High-performance computing (HPC) used to be all about buying the fastest system you could afford. It was simple: You had a problem, and you spent as much money as you could to buy a single fast system. Then, some clever people (Thomas Sterling and Donald Becker at NASA) came along and pointed out that computers had gotten quite a bit faster, and if they worked together, they could solve certain types of problems just as quickly for much less money. So, these folks took some commodity hardware and Ethernet gear, wrote some software to tie it all together, and created the Beowulf cluster [1].

Since then, the TOP500 supercomputer list [2] has changed from a list of systems running specialized software from Cray and friends – with a handful of distributed systems running Linux at the bottom – to a list of almost completely Linux-based systems (95.2% of systems and 97.4% of performance as of June 2013), while silicon speeds have basically topped out at 5GHz. Sure, you can go faster, but it's more expensive; going horizontal is much more cost effective.

All of these developments have made HPC vastly more affordable. The technologies and software designed and built to allow commodity hardware to handle large loads also work very well at a smaller scale. This means you can build a solution at a small scale (e.g., using Hadoop, memcached, MongoDB, CouchDB, MapReduce, etc.) and simply add nodes to scale up as necessary. You don't need to replace the system or make significant changes to the software, you can just add more systems running the exact same software.

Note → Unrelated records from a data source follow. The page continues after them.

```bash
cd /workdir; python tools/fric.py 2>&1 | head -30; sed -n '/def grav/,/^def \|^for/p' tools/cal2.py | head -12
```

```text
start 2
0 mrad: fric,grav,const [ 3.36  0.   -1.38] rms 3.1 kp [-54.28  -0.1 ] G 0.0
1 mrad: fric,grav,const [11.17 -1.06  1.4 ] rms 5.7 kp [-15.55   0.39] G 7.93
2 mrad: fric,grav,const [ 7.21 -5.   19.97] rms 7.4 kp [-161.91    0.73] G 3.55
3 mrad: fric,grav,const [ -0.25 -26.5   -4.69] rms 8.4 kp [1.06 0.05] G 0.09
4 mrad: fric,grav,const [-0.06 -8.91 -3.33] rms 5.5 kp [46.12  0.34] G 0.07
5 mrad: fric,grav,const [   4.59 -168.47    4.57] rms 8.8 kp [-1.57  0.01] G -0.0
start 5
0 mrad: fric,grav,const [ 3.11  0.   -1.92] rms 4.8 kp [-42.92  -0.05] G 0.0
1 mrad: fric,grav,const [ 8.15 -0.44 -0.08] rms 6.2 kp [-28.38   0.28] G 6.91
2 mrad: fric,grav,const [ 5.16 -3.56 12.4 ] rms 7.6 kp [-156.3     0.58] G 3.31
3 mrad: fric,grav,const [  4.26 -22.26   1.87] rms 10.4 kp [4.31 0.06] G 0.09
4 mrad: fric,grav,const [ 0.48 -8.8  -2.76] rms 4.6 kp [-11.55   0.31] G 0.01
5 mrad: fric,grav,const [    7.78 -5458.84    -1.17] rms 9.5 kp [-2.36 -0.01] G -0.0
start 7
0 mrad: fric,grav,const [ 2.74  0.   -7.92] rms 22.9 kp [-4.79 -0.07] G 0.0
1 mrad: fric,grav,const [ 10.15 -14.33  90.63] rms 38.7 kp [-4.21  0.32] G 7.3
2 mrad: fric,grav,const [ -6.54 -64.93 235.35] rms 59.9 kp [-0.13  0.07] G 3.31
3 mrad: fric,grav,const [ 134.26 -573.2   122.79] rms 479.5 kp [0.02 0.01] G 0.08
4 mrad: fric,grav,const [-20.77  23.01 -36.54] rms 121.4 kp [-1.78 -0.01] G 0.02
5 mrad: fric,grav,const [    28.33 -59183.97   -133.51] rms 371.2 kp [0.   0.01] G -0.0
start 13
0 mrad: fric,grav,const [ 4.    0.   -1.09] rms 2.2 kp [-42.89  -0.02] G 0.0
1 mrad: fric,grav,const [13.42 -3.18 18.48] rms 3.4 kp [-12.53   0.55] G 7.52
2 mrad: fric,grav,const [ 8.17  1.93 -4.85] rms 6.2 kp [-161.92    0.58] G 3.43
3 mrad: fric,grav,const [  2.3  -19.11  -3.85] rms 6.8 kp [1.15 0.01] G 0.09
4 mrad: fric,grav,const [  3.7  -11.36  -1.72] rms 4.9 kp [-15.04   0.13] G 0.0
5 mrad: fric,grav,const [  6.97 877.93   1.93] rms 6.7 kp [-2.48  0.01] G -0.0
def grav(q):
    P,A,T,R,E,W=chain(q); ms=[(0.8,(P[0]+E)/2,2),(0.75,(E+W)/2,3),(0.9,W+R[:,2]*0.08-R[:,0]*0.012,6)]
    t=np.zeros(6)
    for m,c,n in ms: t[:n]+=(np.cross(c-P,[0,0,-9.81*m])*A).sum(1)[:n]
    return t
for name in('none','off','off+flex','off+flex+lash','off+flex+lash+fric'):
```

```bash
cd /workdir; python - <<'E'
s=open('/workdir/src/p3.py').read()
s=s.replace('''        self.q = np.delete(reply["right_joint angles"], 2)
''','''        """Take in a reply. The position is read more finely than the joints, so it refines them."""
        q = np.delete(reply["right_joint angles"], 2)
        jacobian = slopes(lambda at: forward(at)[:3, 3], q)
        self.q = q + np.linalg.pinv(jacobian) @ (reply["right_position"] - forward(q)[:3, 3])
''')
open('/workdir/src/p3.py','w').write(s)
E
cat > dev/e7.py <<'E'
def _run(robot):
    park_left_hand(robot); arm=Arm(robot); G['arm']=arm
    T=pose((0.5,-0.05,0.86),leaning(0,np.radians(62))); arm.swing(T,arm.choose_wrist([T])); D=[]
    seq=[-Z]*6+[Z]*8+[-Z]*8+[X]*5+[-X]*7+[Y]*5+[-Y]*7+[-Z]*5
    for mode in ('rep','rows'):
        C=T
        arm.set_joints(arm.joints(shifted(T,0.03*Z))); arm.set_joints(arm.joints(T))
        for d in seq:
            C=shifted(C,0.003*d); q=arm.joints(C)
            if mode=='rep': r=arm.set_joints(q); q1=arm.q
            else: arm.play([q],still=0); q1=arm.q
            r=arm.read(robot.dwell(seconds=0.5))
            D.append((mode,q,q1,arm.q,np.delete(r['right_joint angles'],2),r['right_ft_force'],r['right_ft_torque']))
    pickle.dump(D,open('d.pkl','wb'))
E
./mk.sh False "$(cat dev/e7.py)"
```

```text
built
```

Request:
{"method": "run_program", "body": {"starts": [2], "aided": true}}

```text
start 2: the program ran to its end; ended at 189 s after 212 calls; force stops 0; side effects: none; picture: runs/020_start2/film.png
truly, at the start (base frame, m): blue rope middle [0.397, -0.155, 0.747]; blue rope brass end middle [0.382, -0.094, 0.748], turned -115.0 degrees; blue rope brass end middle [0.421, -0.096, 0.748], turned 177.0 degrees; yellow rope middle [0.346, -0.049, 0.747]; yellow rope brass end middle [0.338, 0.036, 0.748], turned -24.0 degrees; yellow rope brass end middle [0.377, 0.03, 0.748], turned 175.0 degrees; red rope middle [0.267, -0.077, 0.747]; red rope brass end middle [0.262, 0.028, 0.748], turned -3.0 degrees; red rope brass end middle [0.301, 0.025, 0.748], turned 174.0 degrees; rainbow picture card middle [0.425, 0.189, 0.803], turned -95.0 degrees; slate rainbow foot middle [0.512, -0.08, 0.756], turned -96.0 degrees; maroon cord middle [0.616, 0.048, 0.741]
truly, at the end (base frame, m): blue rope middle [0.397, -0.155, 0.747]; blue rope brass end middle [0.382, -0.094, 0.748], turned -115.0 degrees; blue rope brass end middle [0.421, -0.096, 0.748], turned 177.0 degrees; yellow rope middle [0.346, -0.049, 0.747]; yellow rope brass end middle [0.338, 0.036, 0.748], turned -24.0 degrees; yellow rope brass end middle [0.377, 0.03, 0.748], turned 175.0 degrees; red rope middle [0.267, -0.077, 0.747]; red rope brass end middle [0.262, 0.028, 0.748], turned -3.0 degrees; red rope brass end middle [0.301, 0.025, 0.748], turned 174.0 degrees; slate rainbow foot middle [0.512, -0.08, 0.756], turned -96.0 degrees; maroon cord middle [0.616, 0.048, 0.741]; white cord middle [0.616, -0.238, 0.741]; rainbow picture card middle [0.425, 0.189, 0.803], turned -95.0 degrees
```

Discuss Amongst Yourselves

Such systems are built using commodity hardware, and although Ethernet has gotten a lot faster (gigabit network is standard, 10Gb is becoming affordable), it hasn't gotten a lot faster when it comes to latency. Typical Gigabit Ethernet is slightly less than a millisecond (so less than one thousandth of a second), which is not bad.

But with TCP/IP, you need to do round trips, and initial setup takes a few packets before you can start sending data. So, when you want to get data from a remote system and you need to establish a TCP/IP connection, you can eat up multiple milliseconds on the network traffic alone. This is nothing, however, compared with the delays that can be caused by authentication (especially if you use a central authentication server). So, you want security, but you also want speed. The question is: What trade-off do you make?

No Authentication

The fastest authentication is, of course, no authentication: No code to process, no server to contact, no credentials to pass around and verify. This approach does, however, open up some significant risks. If you decide to use no authentication on a server, minimally, you will need to firewall the service to trusted clients. Assuming these client systems do not have local users or run user-supplied code, you will be relatively safe from attackers – until, of course, they do get in. At that point, they will be able to spread through your infrastructure very quickly. The reality is that, in most systems, you have strong perimeter security and very little, if any, internal security, so this might be an acceptable trade-off.

Authenticate the Network/Traffic

One strategy is to move authentication to the network layer. If you have systems with no user accounts, or a trusted set of users (e.g., a computer cluster), or a series of specialized applications that don't talk to untrusted users or data sources, then it might make sense to authenticate systems at the system level. Using 802.1x, you can force systems to authenticate to the network switches before the network port is enabled; however, I can't imagine many situations where you have a trusted set of systems where people plugging random systems in is a problem.

IPsec or other VPN software, such as OpenVPN, is another option, but again, if you have a highly trusted set of systems, they are likely behind a firewall, so you don't need to worry about this. If you choose this approach, make sure that external access is heavily limited, and I don't mean just network ports – I mean any external access – data that gets passed in, DNS lookups, everything.